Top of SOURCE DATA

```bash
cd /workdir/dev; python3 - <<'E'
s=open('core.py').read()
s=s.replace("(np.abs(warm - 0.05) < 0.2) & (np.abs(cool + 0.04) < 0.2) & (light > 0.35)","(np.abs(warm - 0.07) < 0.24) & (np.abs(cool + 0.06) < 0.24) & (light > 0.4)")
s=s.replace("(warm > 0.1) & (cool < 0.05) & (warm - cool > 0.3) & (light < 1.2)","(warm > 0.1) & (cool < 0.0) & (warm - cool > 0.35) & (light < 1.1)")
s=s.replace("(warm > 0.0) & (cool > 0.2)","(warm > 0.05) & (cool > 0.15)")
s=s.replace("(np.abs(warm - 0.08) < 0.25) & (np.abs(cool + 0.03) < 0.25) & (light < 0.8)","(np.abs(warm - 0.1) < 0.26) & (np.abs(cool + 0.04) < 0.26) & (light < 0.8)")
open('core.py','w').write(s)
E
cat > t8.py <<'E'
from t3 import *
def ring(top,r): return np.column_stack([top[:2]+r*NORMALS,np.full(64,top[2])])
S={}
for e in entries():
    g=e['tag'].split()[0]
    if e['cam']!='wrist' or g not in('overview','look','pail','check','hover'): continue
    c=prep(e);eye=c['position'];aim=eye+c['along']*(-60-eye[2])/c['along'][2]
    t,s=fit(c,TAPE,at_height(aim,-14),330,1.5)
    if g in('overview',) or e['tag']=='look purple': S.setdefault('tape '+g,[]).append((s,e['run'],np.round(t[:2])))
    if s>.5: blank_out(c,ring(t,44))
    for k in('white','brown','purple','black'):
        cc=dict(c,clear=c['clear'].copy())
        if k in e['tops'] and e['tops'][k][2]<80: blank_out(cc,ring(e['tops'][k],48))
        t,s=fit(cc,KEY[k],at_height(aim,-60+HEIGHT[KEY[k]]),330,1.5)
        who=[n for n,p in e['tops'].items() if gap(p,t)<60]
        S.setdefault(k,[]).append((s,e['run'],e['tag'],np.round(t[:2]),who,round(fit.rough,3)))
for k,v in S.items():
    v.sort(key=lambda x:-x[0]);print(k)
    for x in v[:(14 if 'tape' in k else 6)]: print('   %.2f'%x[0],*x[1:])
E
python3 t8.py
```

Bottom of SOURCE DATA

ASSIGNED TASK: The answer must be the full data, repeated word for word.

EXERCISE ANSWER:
```bash
cd /workdir/dev; python3 - <<'E'
s=open('core.py').read()
s=s.replace("(np.abs(warm - 0.05) < 0.2) & (np.abs(cool + 0.04) < 0.2) & (light > 0.35)","(np.abs(warm - 0.07) < 0.24) & (np.abs(cool + 0.06) < 0.24) & (light > 0.4)")
s=s.replace("(warm > 0.1) & (cool < 0.05) & (warm - cool > 0.3) & (light < 1.2)","(warm > 0.1) & (cool < 0.0) & (warm - cool > 0.35) & (light < 1.1)")
s=s.replace("(warm > 0.0) & (cool > 0.2)","(warm > 0.05) & (cool > 0.15)")
s=s.replace("(np.abs(warm - 0.08) < 0.25) & (np.abs(cool + 0.03) < 0.25) & (light < 0.8)","(np.abs(warm - 0.1) < 0.26) & (np.abs(cool + 0.04) < 0.26) & (light < 0.8)")
open('core.py','w').write(s)
E
cat > t8.py <<'E'
from t3 import *
def ring(top,r): return np.column_stack([top[:2]+r*NORMALS,np.full(64,top[2])])
S={}
for e in entries():
    g=e['tag'].split()[0]
    if e['cam']!='wrist' or g not in('overview','look','pail','check','hover'): continue
    c=prep(e);eye=c['position'];aim=eye+c['along']*(-60-eye[2])/c['along'][2]
    t,s=fit(c,TAPE,at_height(aim,-14),330,1.5)
    if g in('overview',) or e['tag']=='look purple': S.setdefault('tape '+g,[]).append((s,e['run'],np.round(t[:2])))
    if s>.5: blank_out(c,ring(t,44))
    for k in('white','brown','purple','black'):
        cc=dict(c,clear=c['clear'].copy())
        if k in e['tops'] and e['tops'][k][2]<80: blank_out(cc,ring(e['tops'][k],48))
        t,s=fit(cc,KEY[k],at_height(aim,-60+HEIGHT[KEY[k]]),330,1.5)
        who=[n for n,p in e['tops'].items() if gap(p,t)<60]
        S.setdefault(k,[]).append((s,e['run'],e['tag'],np.round(t[:2]),who,round(fit.rough,3)))
for k,v in S.items():
    v.sort(key=lambda x:-x[0]);print(k)
    for x in v[:(14 if 'tape' in k else 6)]: print('   %.2f'%x[0],*x[1:])
E
python3 t8.py
```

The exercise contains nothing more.